Intanto, comunque, nel Consiglio dei ministri, veniva approvata la mini-rivoluzione del diritto di asilo. Una norma che attua una direttiva del Parlamento europeo (per il cui mancato recepimento a luglio era stata aperta una procedura d’infrazione contro l’Italia) e prevede che venga rilasciato il permesso di soggiorno di lungo periodo «alle medesime condizioni previste per i cittadini stranieri» anche al «rifugiato e al titolare di protezione sussidiaria» che finora ne erano esclusi.

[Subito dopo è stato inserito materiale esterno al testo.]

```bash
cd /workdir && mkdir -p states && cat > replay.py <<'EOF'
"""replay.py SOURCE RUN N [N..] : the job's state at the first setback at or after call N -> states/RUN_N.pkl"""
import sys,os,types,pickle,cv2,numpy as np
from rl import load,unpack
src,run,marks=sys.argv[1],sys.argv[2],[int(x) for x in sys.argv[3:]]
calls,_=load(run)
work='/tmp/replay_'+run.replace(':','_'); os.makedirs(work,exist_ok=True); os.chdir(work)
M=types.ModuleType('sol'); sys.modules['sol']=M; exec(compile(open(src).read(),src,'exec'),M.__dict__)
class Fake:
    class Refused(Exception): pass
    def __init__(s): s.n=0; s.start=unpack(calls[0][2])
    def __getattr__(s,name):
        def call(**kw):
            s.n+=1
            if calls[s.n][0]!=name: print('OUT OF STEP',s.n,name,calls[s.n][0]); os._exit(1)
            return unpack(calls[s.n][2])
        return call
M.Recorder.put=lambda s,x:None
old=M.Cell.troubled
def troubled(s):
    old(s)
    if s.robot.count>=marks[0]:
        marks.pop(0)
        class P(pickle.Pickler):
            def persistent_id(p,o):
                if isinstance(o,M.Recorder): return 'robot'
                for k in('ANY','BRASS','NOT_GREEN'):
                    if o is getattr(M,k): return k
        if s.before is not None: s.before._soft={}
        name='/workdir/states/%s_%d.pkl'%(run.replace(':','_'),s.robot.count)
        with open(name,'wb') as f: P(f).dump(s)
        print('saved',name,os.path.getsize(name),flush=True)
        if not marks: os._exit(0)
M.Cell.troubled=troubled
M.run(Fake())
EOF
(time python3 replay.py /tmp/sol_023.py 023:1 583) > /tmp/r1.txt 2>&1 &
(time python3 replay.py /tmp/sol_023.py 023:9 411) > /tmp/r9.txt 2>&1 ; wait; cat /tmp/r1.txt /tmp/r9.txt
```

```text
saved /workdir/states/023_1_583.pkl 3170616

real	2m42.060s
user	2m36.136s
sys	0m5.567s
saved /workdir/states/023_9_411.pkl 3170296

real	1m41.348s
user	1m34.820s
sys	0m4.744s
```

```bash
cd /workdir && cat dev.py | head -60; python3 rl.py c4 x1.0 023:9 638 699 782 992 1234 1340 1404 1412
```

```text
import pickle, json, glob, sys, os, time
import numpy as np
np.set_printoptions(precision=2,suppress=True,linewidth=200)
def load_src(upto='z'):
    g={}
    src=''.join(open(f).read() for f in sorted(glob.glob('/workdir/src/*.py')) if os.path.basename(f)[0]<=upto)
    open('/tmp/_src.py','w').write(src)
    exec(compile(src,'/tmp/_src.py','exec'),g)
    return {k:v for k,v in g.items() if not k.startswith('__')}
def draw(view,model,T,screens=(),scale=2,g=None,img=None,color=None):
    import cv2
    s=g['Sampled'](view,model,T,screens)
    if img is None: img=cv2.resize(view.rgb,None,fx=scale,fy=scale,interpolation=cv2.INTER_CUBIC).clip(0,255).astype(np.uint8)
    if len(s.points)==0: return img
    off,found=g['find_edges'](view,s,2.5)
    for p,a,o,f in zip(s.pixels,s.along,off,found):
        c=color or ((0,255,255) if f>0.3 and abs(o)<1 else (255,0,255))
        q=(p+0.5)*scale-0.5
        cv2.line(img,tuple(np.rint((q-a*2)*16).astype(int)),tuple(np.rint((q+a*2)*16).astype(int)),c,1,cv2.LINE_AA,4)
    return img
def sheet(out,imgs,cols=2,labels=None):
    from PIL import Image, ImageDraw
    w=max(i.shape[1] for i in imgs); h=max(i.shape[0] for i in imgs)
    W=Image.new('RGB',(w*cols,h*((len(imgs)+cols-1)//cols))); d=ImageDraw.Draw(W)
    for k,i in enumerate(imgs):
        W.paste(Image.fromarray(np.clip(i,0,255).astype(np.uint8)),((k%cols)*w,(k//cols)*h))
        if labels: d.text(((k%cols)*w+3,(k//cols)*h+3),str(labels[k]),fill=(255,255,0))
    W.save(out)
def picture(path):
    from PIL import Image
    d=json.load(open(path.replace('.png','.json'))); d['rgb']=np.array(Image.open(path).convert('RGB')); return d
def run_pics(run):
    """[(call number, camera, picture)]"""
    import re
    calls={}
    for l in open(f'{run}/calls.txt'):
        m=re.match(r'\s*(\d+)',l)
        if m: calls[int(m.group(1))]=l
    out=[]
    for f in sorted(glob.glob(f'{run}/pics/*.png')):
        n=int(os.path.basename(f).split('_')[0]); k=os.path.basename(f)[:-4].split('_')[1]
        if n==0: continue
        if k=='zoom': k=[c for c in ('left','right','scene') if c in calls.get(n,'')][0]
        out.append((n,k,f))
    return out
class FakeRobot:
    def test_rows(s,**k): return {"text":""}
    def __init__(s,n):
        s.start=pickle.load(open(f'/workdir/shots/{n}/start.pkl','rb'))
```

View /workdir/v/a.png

Nei quattro articoli del ddl viene prevista la possibilità per i rifugiati di muoversi all’interno dei Paesi europei. I titolari di protezione internazionale muniti del permesso di «lungo soggiorno», infatti, potranno stabilirsi, a determinate condizioni (ad esempio, per motivi di lavoro), in un secondo Stato europeo. Per ottenere il permesso «lungo» si elimina per gli stranieri beneficiari di protezione internazionale e i loro familiari l’onere di documentare la disponibilità di un alloggio idoneo. Si esclude anche l’obbligo di superare un test di conoscenza della lingua italiana. E per il rilascio del permesso ai titolari di protezione internazionale, nel calcolo dei cinque anni necessari a maturare lo status, si computa il periodo di soggiorno compreso tra la data di presentazione della domanda di protezione internazionale e la data del rilascio del permesso di soggiorno per asilo o per protezione sussidiaria.

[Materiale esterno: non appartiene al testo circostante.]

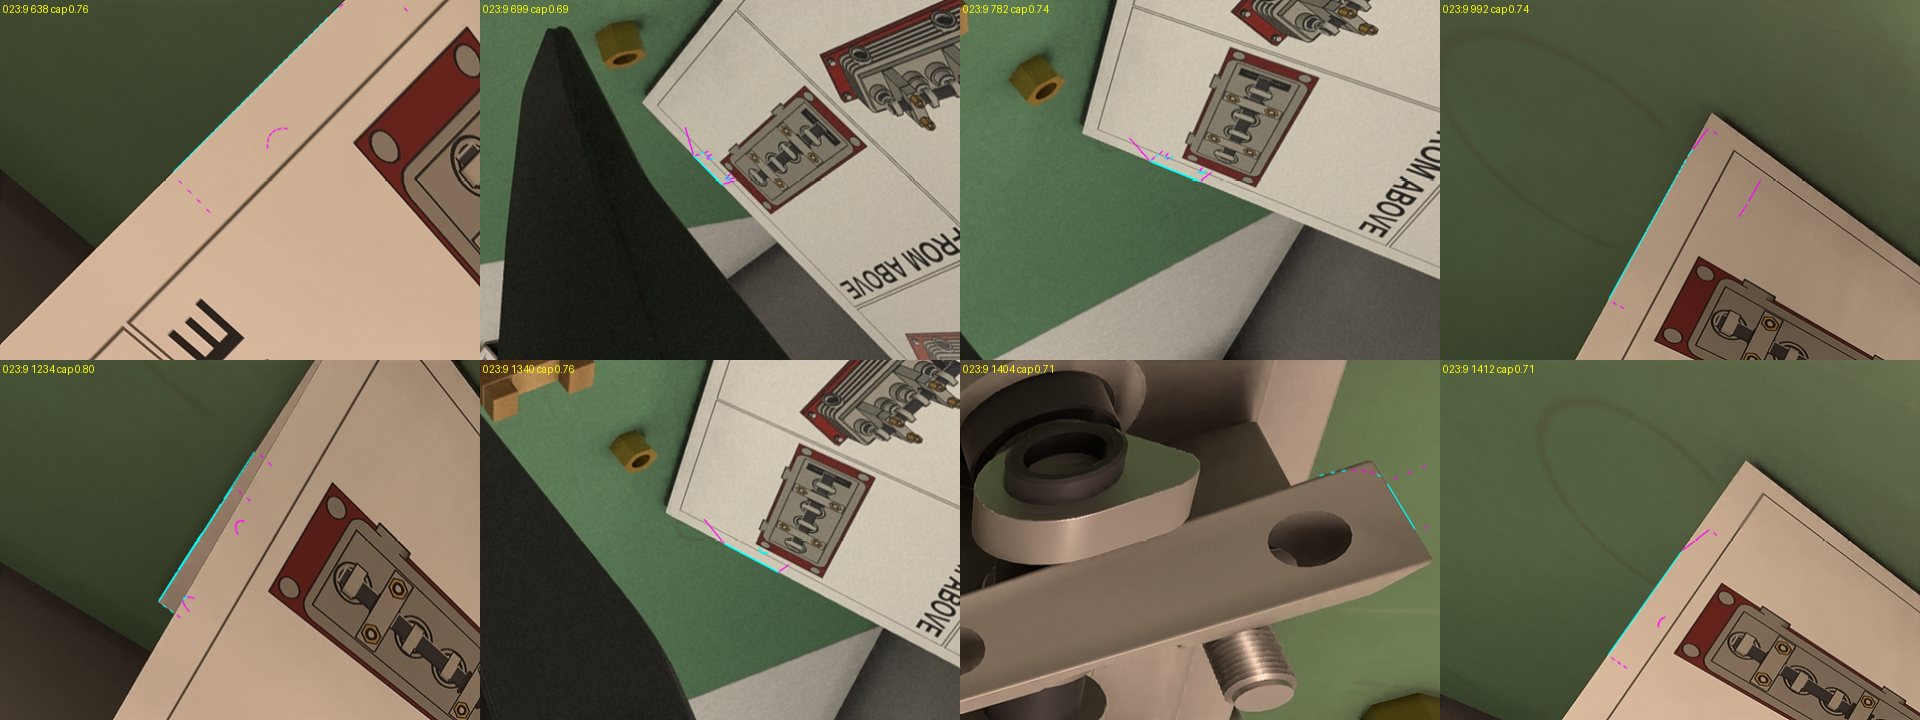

Il nuovo status di «lungo soggiornante» per i beneficiari di protezione internazionale non interferisce con la protezione dall’espulsione, che rimane circoscritta ai casi di pericolosità per l’ordine e la sicurezza pubblica. Fermo restando che nessuno può essere rinviato verso uno Stato in cui può essere oggetto di persecuzione.
Le modifiche introdotte dal decreto, si legge nella relazione di accompagnamento, mirano a garantire la stessa tutela allo straniero a cui il permesso per soggiornante di lungo periodo è stato rilasciato da un altro Stato membro. In particolare, si prevede che lo straniero a cui un altro Stato Ue ha riconosciuto sia la protezione internazionale che lo status di soggiornante di lungo periodo possa essere allontanato solo verso questo Stato. Il provvedimento è stato accompagnato dallo stanziamento da parte del Consiglio dei ministri di 190 milioni per l’immigrazione a cui se ne aggiungono 20 per i minori non accompagnati.